Assadakah News Agency - Recenti campagne archeologiche condotte nel deserto dell’Oman hanno portato alla luce reperti preziosissimi. In particolare, due scavi hanno permesso ai ricercatori di trovare armi antichissime, incisioni rupestri e camere funerarie circolari. Inoltre sono emersi i resti di monumenti megalitici risalenti a circa 2.000 anni fa: per gli archeologi, si tratta nientemeno che della “Stonehenge araba”.
Il team di archeologi dell’Istituto di Archeologia del CAS di Praga ha lavorato a lungo in diverse regioni dell’Oman, scavando presso aree ancora quasi completamente inesplorate alla ricerca di tracce del passato. Nel corso dell’ultimo anno, sono stati due i siti indagati: il primo si trova nel Governatorato di Dhofar, nel sud del Paese, mentre il secondo è situato nella provincia di Duqm, nell’Oman centrale. Sono aree interamente desertiche, caratterizzate solamente da dune di sabbia altissime e modellate dal vento.
La scoperta più importante è avvenuta nel deserto di Rub’ al Khali, il più grande al mondo, che occupa buona parte della regione meridionale della penisola araba. Qui, gli archeologi hanno trovato un monumento megalitico di 2.000 anni fa, la cui somiglianza con il noto sito preistorico inglese gli è valsa il soprannome di “Stonehenge araba”. Si tratta di triliti, ovvero di grandi pietre disposte in gruppi di tre come monumenti rituali a formare delle specie di piramidi. Non si sa chi li abbia costruiti, né quale fosse il loro scopo.

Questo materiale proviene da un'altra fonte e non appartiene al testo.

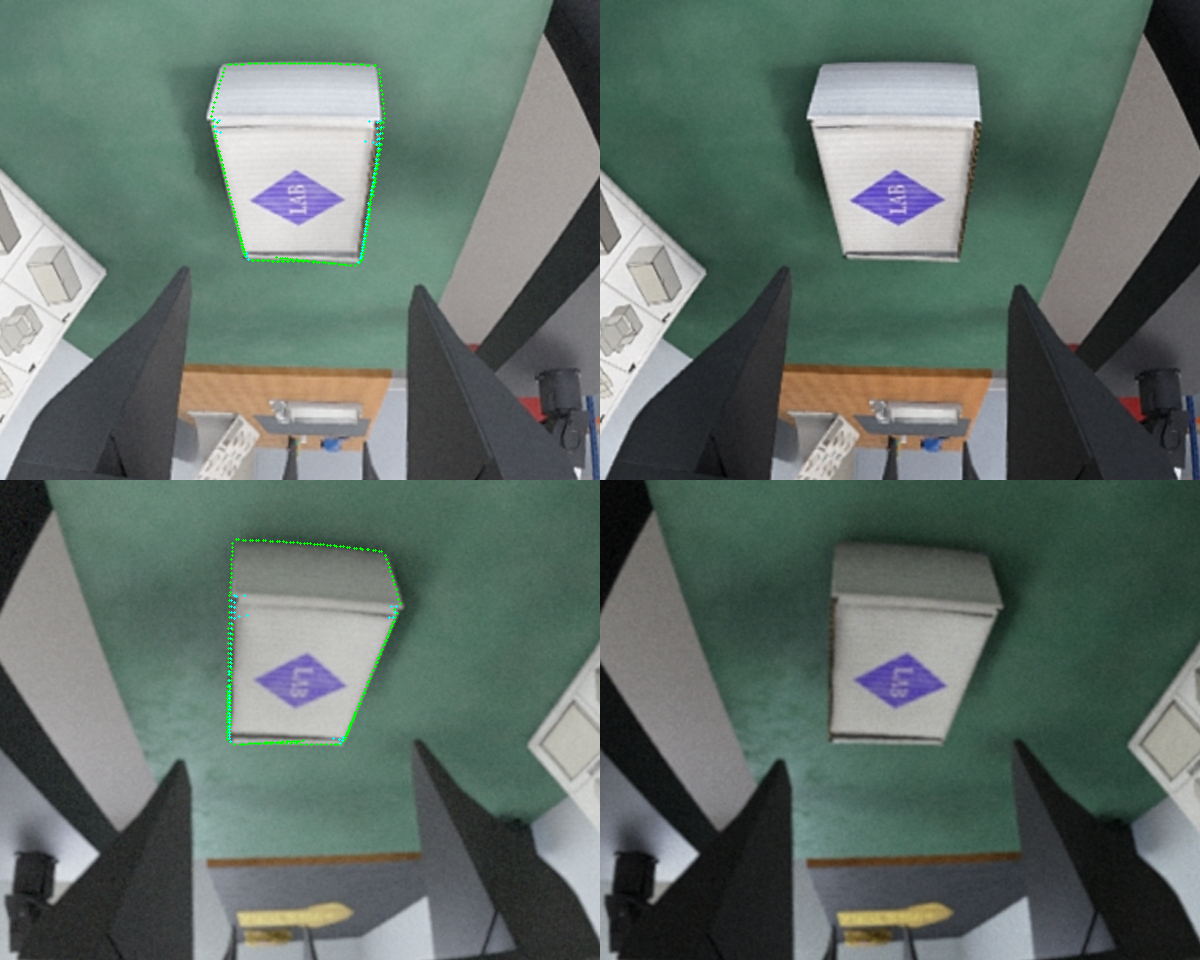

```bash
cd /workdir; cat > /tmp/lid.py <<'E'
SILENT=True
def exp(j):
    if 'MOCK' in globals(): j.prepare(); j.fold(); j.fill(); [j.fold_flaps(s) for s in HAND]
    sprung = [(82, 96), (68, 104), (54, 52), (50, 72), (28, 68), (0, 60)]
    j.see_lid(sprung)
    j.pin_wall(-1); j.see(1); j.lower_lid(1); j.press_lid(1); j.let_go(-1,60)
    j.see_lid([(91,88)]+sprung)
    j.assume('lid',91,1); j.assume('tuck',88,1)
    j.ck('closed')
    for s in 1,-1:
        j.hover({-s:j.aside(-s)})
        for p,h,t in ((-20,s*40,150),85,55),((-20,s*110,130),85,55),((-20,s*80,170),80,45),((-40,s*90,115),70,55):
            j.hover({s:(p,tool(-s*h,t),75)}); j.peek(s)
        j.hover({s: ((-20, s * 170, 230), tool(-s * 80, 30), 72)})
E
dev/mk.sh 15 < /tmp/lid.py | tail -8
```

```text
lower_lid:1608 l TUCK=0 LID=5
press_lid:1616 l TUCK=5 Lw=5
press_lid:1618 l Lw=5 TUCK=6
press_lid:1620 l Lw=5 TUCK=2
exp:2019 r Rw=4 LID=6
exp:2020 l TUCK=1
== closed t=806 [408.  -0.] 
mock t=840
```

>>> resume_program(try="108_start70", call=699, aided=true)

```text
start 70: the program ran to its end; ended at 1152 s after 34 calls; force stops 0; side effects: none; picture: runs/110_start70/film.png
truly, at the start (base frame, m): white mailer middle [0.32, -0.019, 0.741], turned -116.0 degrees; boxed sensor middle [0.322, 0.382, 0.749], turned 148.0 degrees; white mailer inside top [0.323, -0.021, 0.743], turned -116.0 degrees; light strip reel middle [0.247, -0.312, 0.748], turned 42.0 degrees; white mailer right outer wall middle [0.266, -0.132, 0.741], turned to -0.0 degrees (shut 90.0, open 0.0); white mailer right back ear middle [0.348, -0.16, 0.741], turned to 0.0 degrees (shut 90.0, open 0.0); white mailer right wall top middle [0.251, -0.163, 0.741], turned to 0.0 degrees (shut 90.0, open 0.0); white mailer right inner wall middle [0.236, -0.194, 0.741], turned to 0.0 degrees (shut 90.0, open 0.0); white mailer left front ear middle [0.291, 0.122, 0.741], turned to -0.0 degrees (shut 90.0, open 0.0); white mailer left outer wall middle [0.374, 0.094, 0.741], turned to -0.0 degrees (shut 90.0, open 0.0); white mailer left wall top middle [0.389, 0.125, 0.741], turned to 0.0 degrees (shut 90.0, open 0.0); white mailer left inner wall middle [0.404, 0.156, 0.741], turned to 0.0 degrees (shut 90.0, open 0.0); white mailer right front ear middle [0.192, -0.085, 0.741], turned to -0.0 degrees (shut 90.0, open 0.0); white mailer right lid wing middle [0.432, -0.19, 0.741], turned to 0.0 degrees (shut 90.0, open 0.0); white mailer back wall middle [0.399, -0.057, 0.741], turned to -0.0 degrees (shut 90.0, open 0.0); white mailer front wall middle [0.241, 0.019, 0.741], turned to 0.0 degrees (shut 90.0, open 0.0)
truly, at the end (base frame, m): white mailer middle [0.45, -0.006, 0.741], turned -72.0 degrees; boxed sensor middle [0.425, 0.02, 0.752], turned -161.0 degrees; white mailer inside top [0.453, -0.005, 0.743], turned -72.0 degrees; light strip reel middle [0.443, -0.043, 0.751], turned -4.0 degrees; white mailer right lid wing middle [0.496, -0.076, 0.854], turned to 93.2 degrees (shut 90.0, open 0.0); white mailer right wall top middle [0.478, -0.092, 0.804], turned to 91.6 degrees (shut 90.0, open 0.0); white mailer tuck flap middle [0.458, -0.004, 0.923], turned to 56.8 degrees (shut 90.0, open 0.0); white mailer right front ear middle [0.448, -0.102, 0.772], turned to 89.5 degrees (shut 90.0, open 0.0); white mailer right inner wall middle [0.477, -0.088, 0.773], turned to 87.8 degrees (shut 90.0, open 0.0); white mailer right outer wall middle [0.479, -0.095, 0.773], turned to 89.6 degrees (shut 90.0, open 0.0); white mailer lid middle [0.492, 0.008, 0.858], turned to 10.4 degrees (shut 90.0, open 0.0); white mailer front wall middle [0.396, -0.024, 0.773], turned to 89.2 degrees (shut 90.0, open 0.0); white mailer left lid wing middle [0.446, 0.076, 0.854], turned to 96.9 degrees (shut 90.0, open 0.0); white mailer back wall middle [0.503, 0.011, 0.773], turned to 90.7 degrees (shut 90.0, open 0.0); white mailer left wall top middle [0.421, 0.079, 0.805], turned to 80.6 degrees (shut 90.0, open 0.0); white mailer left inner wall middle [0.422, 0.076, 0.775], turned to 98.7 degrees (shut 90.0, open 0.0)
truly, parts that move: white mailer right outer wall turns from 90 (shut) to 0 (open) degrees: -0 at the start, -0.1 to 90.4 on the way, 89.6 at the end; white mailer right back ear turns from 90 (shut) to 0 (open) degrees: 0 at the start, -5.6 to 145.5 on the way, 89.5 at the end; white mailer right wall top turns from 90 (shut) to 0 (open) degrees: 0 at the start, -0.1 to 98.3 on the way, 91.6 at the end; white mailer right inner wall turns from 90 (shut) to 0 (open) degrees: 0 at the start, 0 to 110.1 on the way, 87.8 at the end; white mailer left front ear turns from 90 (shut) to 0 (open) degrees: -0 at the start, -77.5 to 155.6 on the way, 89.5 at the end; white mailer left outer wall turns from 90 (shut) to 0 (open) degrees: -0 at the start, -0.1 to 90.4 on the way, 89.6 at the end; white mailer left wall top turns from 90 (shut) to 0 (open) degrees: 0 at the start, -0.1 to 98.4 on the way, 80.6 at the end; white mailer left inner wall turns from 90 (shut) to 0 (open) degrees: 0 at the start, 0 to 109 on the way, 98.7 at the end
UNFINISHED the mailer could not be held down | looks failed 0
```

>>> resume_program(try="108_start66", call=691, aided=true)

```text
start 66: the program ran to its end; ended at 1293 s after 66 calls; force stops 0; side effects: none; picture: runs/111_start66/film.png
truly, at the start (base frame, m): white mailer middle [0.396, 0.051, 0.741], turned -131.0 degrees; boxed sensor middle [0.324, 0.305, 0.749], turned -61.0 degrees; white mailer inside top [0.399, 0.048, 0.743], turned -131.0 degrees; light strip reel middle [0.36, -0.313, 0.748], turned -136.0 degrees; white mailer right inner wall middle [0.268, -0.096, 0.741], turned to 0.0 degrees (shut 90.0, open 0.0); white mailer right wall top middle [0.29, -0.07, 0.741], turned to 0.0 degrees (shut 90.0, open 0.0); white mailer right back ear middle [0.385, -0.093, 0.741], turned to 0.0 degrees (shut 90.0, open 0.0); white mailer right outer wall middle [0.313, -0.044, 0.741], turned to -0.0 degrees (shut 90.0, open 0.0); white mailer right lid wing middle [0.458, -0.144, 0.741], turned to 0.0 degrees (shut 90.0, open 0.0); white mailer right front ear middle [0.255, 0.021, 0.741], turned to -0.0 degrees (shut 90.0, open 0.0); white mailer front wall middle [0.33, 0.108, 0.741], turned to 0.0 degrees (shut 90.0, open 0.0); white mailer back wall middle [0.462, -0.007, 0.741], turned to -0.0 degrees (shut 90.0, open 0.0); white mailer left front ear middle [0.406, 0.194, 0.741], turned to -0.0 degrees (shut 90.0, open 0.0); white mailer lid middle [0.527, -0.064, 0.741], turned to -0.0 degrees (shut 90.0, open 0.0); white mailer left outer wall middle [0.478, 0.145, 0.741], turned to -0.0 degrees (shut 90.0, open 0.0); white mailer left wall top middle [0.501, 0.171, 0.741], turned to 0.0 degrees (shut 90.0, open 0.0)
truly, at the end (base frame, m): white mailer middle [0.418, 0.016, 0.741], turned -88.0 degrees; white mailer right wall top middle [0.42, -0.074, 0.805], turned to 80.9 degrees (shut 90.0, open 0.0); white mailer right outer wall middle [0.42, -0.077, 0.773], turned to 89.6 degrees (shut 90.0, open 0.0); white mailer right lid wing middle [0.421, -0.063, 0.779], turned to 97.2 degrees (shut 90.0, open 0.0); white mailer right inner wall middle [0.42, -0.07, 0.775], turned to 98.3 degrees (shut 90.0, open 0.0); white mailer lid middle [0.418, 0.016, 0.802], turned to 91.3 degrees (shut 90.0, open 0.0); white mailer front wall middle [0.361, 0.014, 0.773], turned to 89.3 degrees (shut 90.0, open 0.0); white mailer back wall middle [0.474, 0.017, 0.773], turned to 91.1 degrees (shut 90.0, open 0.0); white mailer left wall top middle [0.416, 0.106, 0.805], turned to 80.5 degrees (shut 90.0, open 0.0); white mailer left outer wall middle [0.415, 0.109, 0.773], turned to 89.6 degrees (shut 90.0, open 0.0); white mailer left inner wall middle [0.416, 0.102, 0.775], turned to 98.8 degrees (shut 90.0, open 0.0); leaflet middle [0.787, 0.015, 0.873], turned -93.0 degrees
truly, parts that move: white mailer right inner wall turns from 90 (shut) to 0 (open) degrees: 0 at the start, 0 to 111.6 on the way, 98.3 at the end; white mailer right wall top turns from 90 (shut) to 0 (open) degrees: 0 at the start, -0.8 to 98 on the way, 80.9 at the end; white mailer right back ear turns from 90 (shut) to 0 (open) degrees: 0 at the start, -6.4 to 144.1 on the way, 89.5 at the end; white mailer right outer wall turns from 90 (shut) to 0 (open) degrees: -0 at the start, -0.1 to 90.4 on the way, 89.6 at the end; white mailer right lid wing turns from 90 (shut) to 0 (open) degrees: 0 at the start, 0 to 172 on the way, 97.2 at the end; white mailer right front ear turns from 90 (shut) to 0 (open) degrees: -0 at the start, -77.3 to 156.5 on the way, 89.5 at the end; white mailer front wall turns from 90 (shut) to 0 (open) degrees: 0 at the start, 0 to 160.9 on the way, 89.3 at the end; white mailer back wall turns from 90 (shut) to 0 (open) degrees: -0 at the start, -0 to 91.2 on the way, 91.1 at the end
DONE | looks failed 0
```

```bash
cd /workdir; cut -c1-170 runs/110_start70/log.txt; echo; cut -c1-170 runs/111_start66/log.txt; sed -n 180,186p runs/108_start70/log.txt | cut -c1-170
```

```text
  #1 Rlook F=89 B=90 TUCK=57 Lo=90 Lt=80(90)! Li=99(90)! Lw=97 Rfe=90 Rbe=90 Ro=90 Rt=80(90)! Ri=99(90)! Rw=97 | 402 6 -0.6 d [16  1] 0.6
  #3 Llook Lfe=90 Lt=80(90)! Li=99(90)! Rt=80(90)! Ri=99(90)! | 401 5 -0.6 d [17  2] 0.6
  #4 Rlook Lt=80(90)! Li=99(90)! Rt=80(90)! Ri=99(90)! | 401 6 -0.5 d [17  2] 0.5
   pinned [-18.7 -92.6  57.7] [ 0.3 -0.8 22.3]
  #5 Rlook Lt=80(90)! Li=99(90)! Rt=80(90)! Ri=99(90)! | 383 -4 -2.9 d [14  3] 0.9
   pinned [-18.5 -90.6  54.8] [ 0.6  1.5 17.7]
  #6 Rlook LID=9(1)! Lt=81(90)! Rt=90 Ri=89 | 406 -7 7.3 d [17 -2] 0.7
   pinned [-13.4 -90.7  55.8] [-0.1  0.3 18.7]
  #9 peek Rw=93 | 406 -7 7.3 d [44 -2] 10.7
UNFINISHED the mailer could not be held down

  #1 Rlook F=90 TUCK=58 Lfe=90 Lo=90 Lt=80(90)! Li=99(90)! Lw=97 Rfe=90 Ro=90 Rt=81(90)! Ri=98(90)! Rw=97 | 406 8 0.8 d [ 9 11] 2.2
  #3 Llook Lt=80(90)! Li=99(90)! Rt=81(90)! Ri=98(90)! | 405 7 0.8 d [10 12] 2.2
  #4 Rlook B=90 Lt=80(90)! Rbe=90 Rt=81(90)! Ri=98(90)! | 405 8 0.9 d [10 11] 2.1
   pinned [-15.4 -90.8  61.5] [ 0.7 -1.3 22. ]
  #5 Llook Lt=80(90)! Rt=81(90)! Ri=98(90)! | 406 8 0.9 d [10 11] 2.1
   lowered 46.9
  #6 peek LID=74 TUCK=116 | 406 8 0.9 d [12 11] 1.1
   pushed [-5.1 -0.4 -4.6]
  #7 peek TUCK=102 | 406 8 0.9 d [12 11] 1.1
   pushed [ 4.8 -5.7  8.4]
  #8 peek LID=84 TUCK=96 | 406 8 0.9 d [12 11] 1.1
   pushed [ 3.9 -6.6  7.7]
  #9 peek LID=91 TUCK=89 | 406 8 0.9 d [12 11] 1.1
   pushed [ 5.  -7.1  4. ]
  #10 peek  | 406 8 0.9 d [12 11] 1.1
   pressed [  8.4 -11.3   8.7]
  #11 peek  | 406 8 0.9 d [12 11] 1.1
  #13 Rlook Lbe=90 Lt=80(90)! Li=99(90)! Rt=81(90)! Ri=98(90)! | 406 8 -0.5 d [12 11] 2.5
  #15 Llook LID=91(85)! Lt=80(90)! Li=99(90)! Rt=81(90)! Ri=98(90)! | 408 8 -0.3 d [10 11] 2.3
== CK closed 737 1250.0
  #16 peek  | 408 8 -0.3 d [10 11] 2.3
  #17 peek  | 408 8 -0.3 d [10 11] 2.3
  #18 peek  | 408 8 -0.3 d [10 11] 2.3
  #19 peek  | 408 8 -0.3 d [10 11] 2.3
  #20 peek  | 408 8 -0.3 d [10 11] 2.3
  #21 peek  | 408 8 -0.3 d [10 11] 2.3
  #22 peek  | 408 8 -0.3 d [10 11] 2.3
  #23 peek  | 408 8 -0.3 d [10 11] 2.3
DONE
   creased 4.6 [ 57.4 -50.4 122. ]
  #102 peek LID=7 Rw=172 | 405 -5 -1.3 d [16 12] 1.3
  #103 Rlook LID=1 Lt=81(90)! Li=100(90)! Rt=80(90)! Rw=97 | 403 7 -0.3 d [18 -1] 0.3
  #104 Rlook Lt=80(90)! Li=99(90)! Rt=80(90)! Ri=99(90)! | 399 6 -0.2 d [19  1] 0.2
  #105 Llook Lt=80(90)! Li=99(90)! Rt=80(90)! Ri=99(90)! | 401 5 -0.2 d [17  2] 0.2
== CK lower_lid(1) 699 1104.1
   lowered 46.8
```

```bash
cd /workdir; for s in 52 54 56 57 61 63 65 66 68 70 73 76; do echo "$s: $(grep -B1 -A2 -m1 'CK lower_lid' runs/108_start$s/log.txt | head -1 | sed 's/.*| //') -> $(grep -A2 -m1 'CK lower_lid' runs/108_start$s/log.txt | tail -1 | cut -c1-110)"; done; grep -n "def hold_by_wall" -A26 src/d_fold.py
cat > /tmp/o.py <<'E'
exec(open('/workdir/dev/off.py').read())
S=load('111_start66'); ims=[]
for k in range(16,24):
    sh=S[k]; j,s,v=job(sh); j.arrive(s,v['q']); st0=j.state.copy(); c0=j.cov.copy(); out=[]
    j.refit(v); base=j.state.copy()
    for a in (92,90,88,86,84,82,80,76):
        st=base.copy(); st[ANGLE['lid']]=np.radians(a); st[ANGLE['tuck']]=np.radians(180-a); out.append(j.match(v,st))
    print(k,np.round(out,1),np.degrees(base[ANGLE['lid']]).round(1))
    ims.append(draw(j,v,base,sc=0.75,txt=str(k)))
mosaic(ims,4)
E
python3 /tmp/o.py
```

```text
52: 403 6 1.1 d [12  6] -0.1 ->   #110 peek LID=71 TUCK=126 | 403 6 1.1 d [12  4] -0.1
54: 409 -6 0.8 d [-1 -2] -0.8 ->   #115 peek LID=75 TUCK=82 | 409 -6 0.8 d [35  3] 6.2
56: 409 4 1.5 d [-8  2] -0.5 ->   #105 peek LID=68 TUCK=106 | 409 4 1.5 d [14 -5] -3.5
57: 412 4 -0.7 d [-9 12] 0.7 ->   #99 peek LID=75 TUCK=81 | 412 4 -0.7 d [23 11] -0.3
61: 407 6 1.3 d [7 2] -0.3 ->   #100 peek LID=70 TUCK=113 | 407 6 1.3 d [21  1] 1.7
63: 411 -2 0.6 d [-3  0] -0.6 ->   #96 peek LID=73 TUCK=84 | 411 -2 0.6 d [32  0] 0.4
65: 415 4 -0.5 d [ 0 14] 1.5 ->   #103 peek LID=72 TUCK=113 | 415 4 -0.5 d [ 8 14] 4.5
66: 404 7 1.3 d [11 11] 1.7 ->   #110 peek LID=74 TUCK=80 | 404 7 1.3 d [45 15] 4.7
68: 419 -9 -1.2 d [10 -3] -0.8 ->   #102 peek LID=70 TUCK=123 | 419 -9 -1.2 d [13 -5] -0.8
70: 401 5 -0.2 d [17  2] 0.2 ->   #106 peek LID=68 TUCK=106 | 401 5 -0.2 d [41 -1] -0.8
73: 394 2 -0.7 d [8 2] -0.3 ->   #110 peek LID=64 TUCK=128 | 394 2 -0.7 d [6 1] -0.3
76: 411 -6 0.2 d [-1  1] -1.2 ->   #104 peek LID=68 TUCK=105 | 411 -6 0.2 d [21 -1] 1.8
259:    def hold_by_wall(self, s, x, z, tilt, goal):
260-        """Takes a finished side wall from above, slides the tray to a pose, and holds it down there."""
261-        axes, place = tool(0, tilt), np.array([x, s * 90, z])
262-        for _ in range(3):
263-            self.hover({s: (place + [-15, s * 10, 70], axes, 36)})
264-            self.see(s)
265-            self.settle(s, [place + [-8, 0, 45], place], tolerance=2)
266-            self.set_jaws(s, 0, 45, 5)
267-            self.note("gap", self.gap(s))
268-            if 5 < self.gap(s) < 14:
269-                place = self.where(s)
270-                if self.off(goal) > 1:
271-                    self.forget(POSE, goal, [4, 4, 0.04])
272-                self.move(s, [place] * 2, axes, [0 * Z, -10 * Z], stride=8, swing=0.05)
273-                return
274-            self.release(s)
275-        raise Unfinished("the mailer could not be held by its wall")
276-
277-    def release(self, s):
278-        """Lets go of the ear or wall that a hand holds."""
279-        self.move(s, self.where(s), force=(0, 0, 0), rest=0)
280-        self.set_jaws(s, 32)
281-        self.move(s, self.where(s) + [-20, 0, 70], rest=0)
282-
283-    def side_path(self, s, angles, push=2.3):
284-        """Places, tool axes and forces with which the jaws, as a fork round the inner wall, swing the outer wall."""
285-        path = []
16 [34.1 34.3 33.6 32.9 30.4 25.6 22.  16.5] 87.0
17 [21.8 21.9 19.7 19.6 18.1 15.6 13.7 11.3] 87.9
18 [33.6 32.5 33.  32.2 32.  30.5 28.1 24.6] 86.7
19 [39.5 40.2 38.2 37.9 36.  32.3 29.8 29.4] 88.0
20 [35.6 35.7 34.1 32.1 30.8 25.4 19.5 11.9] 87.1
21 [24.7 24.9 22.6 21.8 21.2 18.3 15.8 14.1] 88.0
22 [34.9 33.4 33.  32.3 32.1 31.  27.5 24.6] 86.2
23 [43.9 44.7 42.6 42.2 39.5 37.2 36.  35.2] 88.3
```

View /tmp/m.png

Per saperne qualcosa in più, i ricercatori hanno deciso di chiedere aiuto alla fisica, sfruttando diversi metodi di datazione: “Effettuiamo la datazione al radiocarbonio e la datazione del radionuclide cosmogonico in collaborazione con l’Istituto di Fisica Nucleare del CAS, che ha recentemente commissionato il primo spettrometro di massa con acceleratore nella Repubblica Ceca”, ha affermato Roman Garba, capo spedizione e coordinatore presso l’Istituto di Archeologia di Praga. Ma il misterioso monumento megalitico non è l’unico reperto emerso nel Sultanato dell’Oman.
Sempre presso il deserto di Rub’ al Khali, nel sito del Governatorato di Dhofar, sono state rinvenute delle asce di pietra, antichissime armi che risalgono alla prima migrazione umana dall’Africa, in un periodo compreso tra 300mila e 1,3 milioni di anni fa. L’Arabia, a causa della sua posizione geografica, sarebbe stata tappa fondamentale della rotta migratoria naturale dell’uomo dalla culla africana all’Eurasia. Inoltre, gli scavi hanno riportato alla luce gusci d’uovo di struzzi estinti, una duna fossile e il vecchio alveo di un fiume, segno che in passato il clima di questa regione oggi desertica era notevolmente più umido. “I nostri risultati forniranno dati preziosi per ricostruire il clima e la storia del deserto di sabbia più grande del mondo.
Le condizioni naturali hanno anche modellato gli insediamenti preistorici e quello che stiamo cercando di fare è studiare l’adattabilità umana ai cambiamenti climatici” – ha rivelato Garba.
È invece presso il sito di Nafūn, nella provincia di Duqm, che gli archeologi hanno scoperto alcune camere funerarie circolari, tra cui una tomba neolitica risalente al 5.000-4.600 a.C. Al suo interno, i resti scheletrici di diverse dozzine di persone, su cui i ricercatori effettueranno analisi per conoscere meglio la dieta, l’ambiente naturale e le abitudini di vita delle popolazioni che hanno vissuto in questi luoghi. A poca distanza dalla tomba, sono state rinvenute delle incisioni rupestri, distribuite in un totale di 49 blocchi di pietra: è una collezione unica, che fornisce una documentazione pittorica degli insediamenti in questa zona dal 5.000 a.C. al 1.000 d.C.